Inigo felt a lump in his throat. His chest ached as if the emotions of the original him were still lingering, pressing against his heart. Before he realized it, a single tear slid down his cheek.

Not out of sadness, but out of pity.

Not for himself—but for her.

This woman, this grandmother—she had done everything for him and his sister, without expecting anything in return.

And in return, what did this version of Inigo give her?

A life of constant struggle, of barely scraping by, of endless worry about whether she could afford the next semester's tuition or put enough food on the table.

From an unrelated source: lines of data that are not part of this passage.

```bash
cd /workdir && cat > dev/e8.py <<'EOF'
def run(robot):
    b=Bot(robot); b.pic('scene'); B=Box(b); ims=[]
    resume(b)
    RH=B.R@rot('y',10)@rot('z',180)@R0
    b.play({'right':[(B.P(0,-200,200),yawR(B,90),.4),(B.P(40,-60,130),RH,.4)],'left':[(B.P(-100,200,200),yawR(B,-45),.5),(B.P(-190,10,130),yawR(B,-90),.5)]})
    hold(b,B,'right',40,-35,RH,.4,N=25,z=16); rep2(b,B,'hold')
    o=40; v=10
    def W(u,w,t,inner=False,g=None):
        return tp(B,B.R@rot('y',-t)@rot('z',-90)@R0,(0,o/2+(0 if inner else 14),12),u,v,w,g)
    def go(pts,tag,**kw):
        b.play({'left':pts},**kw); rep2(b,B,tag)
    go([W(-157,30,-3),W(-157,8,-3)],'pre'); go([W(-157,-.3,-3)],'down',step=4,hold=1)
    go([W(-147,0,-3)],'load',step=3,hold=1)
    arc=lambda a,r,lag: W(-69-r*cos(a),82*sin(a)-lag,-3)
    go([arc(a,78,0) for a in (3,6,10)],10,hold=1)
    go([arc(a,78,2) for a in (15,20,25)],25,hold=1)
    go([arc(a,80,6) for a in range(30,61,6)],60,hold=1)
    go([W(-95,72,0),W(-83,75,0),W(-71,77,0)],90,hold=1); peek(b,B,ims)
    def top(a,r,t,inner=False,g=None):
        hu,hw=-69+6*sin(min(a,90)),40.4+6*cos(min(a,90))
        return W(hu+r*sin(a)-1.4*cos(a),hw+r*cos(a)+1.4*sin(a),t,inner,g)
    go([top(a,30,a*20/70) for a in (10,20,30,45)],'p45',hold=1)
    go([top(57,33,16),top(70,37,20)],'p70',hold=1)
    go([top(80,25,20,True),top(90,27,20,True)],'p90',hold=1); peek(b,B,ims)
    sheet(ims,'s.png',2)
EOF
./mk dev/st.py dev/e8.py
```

His hands clenched into fists.

No.

That wasn't happening anymore.

Not if he could help it.

He wasn't the same Inigo Pascual from this world.

He was a man who had built an empire. A man who had created billion-dollar games, revolutionized an industry, and stood at the top of the world.

And if this world was going to throw him into a life of hardship, then he would rewrite his own fate.

For himself.

For his sister.

For Nanay Lina.

His Blueberry phone vibrated again, snapping him out of his thoughts.

[Boss Harold]: 3 minutes. You coming or not?

Inigo wiped his tear away, exhaling slowly.

This world might have stripped him of his wealth, but it didn't take away his knowledge.

He was going to make money. A lot of money.

And the first step?

Surviving this damn café shift.

With that, he grabbed his bag, took one last deep breath, and rushed out of the room.